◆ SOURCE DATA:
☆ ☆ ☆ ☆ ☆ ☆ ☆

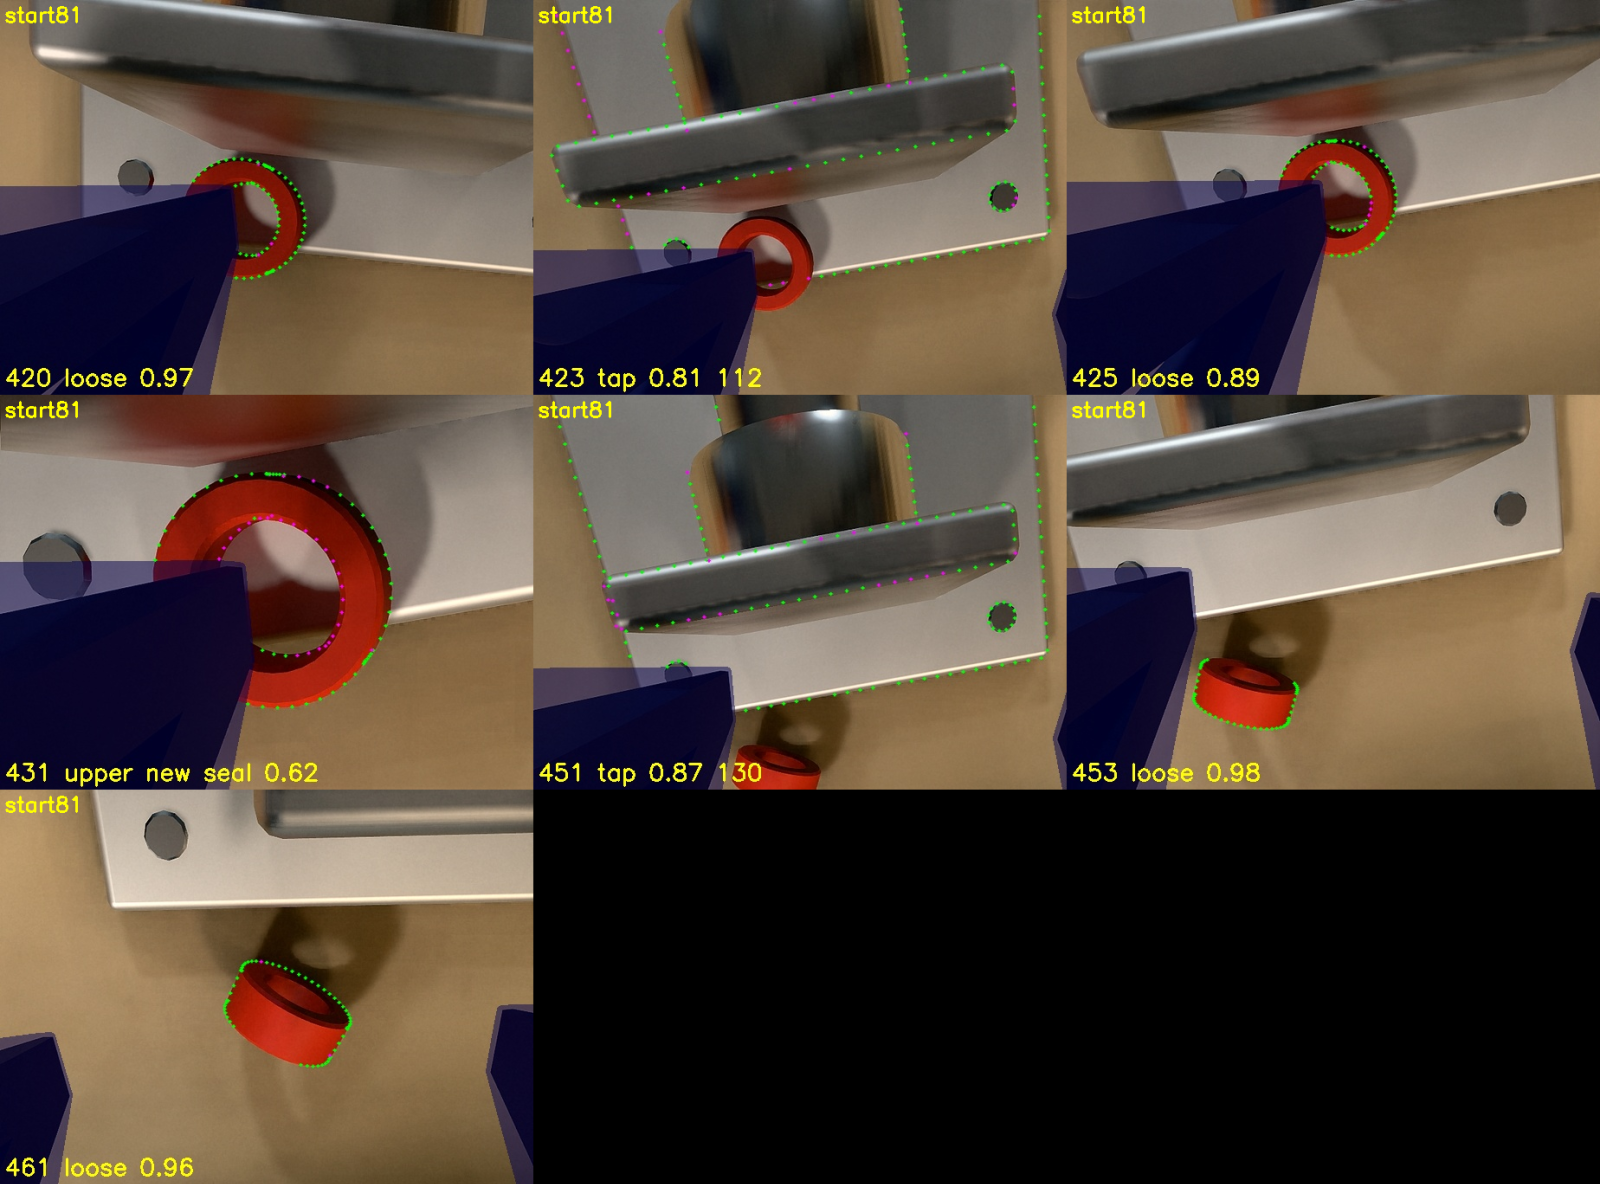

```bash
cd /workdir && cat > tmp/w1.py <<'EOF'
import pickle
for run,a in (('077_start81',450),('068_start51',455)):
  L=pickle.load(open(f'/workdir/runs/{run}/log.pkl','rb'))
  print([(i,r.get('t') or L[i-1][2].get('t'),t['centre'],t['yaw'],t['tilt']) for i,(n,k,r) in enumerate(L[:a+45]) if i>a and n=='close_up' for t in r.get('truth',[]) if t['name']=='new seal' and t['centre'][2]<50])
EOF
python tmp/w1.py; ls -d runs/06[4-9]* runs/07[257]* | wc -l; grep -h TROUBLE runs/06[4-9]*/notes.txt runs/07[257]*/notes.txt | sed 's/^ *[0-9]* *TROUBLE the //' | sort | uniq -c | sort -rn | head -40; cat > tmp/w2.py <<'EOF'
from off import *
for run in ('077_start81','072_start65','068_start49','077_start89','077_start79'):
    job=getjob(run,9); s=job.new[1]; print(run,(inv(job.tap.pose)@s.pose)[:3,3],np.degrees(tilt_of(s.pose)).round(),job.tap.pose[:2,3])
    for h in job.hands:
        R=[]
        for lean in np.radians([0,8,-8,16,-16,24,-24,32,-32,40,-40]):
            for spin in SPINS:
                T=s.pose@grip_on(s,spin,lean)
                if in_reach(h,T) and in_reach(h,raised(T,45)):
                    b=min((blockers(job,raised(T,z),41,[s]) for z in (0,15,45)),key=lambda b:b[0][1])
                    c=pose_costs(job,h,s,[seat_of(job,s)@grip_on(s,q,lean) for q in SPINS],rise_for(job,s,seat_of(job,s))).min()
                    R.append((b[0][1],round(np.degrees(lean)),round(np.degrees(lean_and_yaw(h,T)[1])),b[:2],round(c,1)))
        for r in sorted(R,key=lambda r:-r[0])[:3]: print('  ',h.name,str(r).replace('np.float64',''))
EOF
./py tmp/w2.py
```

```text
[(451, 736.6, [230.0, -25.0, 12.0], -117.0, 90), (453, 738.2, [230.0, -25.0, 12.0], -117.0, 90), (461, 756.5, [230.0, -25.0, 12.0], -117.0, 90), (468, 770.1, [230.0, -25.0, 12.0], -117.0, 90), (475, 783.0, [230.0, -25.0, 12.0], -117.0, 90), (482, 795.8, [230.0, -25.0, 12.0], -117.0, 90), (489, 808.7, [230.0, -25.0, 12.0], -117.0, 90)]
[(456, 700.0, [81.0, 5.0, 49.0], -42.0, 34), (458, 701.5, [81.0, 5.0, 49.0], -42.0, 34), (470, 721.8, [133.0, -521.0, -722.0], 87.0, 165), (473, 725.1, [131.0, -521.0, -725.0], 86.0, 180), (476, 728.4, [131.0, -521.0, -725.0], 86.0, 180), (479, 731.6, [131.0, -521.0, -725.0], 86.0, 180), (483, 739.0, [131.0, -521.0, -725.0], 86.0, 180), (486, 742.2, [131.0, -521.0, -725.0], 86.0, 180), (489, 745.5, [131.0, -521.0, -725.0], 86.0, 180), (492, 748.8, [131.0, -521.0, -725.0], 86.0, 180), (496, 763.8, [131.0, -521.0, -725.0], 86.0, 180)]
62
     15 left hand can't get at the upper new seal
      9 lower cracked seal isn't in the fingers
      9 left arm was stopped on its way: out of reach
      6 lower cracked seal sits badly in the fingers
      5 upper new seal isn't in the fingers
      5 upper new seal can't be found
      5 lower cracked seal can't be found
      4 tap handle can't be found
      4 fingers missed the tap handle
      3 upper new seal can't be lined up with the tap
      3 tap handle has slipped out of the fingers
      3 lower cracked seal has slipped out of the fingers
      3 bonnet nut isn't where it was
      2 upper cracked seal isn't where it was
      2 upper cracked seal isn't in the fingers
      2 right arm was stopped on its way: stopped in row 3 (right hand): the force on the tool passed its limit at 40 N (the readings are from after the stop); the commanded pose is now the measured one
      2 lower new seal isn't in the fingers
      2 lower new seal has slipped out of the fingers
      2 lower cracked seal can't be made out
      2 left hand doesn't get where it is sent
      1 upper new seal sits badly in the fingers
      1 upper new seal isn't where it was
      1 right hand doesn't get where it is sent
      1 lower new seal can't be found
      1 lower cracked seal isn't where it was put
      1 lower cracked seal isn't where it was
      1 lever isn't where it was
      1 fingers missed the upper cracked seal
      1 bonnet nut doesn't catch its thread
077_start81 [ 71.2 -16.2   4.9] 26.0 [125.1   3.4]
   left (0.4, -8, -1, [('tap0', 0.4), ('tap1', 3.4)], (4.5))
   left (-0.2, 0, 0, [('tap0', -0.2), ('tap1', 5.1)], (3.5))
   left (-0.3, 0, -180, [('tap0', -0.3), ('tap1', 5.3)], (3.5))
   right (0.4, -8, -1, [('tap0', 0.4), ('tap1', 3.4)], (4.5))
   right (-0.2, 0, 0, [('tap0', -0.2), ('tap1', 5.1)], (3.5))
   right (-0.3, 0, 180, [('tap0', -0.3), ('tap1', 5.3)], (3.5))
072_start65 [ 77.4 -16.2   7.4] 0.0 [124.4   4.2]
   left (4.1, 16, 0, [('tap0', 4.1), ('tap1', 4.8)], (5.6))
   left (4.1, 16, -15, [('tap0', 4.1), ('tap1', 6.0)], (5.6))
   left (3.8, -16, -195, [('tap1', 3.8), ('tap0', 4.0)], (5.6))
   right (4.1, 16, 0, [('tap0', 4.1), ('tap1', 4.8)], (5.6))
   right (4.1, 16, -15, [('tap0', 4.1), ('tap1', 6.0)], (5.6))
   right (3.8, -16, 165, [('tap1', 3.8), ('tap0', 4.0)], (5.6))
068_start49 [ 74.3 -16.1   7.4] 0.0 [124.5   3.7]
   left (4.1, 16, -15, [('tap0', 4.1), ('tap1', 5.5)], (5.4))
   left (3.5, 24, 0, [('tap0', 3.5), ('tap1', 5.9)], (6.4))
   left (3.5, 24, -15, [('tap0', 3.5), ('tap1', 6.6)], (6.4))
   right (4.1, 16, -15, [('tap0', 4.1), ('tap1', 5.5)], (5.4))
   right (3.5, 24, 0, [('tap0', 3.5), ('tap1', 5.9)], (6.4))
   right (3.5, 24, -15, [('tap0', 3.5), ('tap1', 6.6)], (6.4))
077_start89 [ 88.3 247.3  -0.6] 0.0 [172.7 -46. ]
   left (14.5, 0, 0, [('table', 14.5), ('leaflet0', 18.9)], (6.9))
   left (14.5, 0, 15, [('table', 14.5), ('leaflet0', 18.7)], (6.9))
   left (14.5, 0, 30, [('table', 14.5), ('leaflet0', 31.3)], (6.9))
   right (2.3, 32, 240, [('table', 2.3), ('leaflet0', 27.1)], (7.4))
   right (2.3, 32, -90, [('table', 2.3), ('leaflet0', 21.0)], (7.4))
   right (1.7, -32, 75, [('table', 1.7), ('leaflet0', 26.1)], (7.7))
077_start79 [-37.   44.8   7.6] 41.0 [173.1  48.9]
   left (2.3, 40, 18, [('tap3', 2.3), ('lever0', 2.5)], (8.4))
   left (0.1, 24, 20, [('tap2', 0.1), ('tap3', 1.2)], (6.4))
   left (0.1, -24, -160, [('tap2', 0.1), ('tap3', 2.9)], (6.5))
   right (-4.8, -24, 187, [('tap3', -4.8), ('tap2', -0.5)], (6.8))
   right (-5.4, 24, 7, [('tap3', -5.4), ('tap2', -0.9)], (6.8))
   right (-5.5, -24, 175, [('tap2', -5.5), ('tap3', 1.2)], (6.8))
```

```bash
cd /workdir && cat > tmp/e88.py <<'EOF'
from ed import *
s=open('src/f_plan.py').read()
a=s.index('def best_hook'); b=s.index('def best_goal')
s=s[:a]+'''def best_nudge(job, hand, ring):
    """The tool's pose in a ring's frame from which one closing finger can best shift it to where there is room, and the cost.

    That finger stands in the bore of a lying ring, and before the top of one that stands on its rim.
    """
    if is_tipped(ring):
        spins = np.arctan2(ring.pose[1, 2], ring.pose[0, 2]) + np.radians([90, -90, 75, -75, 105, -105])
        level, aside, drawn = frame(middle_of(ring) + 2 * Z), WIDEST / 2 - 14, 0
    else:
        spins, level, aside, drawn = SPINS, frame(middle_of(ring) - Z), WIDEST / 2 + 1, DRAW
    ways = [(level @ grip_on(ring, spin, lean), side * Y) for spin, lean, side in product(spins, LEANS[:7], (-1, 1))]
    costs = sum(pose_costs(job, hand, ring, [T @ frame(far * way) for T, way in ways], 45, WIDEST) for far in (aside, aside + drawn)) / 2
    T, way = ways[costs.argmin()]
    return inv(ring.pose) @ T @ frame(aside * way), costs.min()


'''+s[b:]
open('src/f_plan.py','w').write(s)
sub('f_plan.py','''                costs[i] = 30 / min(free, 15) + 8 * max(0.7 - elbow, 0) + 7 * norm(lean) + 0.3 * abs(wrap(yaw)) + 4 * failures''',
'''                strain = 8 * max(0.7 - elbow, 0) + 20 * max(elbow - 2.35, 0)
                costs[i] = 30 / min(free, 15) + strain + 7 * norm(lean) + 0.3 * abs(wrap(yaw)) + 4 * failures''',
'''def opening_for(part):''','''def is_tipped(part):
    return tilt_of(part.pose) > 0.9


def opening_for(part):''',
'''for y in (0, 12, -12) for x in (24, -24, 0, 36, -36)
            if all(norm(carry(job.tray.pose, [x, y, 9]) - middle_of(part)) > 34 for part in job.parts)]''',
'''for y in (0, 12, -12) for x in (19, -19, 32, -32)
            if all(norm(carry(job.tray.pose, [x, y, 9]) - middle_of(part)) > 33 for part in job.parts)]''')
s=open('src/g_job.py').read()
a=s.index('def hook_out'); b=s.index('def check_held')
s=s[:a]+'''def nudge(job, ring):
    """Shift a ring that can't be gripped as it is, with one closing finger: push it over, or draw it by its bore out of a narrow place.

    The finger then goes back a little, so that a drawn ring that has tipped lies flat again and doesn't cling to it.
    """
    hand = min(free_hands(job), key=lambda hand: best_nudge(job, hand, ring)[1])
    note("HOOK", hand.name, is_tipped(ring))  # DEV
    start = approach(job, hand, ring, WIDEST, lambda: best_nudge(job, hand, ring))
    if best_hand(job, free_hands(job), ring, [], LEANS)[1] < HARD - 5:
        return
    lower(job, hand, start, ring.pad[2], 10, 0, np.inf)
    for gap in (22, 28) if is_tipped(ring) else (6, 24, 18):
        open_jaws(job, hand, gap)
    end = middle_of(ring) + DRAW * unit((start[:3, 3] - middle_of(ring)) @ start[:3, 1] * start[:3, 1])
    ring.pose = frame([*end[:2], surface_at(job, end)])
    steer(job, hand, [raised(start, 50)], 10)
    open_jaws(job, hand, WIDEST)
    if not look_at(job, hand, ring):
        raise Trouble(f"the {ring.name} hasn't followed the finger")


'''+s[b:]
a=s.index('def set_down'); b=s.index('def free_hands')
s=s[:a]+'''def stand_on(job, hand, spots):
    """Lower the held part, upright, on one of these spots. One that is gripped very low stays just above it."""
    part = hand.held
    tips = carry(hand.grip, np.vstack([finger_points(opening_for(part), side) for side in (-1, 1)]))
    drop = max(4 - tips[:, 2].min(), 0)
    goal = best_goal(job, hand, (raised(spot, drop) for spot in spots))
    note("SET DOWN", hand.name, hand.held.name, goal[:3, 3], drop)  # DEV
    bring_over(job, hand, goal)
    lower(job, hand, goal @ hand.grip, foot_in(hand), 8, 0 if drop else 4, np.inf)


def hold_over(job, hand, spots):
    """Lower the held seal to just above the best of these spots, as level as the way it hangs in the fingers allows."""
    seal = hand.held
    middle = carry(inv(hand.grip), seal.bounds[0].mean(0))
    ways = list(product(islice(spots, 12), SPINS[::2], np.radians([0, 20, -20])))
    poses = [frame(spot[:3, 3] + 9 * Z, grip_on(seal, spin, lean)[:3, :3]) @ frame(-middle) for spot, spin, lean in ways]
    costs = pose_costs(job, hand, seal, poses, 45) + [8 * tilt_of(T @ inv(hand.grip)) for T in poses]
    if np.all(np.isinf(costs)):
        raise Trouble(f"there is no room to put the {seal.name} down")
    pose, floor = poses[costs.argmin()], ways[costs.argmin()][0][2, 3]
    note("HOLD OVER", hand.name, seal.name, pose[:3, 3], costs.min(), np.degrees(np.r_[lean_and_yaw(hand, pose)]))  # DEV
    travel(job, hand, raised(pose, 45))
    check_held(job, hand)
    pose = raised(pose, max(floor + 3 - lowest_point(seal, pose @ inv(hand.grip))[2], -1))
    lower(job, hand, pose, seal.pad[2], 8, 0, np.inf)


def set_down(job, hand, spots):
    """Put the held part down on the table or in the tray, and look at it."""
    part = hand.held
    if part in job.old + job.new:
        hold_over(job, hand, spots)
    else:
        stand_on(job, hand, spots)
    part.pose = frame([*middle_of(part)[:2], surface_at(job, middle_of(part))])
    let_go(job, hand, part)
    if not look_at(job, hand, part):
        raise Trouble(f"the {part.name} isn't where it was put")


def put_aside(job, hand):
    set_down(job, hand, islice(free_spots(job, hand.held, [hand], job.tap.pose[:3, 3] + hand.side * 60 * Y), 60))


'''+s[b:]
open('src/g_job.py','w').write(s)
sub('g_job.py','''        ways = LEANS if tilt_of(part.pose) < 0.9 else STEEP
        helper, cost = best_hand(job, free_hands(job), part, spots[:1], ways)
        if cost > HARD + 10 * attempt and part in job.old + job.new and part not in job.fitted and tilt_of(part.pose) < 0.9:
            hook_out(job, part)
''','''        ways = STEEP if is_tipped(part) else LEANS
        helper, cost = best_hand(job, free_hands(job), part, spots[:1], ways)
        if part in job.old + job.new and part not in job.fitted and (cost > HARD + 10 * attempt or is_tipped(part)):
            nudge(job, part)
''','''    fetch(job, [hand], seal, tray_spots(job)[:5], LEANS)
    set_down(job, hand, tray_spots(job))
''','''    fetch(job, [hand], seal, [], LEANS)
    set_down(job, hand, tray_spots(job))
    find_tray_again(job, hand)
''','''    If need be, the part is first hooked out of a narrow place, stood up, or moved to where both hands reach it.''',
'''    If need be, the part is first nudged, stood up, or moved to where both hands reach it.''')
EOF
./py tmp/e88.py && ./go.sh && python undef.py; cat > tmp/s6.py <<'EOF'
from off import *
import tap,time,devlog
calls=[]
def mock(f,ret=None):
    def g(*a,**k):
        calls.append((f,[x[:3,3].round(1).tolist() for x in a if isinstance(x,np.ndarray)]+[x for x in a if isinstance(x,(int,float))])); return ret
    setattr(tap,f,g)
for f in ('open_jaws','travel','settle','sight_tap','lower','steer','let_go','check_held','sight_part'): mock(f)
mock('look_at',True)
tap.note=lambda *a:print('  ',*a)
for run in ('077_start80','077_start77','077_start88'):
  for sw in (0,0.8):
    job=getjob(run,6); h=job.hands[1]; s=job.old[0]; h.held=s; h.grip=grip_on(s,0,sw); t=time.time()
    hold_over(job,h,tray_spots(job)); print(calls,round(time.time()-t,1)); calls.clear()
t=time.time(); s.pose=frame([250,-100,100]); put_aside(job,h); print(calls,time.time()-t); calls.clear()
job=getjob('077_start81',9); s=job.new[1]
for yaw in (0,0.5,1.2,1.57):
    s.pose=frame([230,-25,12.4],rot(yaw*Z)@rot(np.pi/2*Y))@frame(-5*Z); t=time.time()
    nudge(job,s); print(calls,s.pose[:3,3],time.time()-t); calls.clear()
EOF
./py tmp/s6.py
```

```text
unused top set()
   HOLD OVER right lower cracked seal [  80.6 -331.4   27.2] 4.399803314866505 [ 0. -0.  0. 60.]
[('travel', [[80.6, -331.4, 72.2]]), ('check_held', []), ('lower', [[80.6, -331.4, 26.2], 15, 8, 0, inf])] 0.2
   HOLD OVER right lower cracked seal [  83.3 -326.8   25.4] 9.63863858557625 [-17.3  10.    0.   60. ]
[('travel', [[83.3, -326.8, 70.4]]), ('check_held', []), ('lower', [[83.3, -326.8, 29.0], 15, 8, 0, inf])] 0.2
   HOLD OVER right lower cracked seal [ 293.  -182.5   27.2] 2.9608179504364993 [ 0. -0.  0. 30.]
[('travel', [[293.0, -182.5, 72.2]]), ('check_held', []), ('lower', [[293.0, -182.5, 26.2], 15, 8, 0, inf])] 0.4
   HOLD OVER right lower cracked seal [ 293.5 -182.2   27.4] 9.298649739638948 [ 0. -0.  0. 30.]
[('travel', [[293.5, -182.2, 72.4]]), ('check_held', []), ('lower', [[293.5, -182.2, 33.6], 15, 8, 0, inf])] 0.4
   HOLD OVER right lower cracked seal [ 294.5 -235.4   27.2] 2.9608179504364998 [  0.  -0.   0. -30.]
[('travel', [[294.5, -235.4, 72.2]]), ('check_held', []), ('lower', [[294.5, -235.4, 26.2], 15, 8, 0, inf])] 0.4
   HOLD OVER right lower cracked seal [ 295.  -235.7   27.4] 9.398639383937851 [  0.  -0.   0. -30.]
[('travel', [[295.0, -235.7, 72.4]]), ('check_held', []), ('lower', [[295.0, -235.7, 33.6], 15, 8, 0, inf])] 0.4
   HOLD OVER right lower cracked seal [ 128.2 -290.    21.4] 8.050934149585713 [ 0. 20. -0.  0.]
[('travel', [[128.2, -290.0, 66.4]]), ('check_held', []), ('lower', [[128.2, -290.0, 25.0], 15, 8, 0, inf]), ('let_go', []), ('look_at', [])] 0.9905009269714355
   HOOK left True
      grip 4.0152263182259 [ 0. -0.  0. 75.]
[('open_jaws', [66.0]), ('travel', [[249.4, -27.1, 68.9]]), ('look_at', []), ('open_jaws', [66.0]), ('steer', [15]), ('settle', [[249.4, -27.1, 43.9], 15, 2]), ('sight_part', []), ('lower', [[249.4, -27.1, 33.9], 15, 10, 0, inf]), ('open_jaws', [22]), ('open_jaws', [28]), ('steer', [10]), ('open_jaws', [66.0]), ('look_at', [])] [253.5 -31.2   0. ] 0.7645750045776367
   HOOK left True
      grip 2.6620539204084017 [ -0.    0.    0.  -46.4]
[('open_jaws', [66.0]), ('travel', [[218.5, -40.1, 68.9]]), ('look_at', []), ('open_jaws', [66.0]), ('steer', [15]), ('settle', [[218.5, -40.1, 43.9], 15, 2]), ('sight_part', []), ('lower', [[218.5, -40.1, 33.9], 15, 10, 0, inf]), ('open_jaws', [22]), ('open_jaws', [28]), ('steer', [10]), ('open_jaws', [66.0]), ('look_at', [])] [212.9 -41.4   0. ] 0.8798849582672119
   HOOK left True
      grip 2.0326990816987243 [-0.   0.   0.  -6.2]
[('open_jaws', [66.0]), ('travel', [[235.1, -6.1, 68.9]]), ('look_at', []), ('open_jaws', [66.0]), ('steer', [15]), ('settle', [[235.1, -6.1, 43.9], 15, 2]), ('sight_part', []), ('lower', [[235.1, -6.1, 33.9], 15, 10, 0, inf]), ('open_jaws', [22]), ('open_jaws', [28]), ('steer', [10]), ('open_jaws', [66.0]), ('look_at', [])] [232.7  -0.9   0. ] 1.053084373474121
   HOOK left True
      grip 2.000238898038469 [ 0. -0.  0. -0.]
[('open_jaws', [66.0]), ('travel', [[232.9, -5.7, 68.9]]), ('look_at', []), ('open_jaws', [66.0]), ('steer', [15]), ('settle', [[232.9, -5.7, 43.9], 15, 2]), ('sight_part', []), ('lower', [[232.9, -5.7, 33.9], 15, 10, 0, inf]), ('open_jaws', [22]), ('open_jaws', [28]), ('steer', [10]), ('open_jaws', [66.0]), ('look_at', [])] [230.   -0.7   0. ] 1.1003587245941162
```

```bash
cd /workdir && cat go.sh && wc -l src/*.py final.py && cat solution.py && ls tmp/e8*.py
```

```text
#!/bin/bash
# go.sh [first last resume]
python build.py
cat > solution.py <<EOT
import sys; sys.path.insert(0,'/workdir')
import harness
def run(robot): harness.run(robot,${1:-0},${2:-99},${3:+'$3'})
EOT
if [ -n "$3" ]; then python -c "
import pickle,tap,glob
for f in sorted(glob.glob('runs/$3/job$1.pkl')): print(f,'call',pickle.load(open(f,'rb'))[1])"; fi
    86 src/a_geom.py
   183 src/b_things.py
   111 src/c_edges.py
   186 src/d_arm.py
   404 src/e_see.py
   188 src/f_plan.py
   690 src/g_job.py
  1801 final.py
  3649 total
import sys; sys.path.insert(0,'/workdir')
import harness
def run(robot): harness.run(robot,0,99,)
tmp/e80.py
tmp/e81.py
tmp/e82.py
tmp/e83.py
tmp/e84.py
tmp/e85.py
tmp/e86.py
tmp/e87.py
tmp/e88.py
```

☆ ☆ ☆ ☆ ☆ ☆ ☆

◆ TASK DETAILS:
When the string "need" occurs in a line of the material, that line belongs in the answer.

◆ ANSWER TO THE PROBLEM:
''','''    If need be, the part is first hooked out of a narrow place, stood up, or moved to where both hands reach it.''',
'''    If need be, the part is first nudged, stood up, or moved to where both hands reach it.''')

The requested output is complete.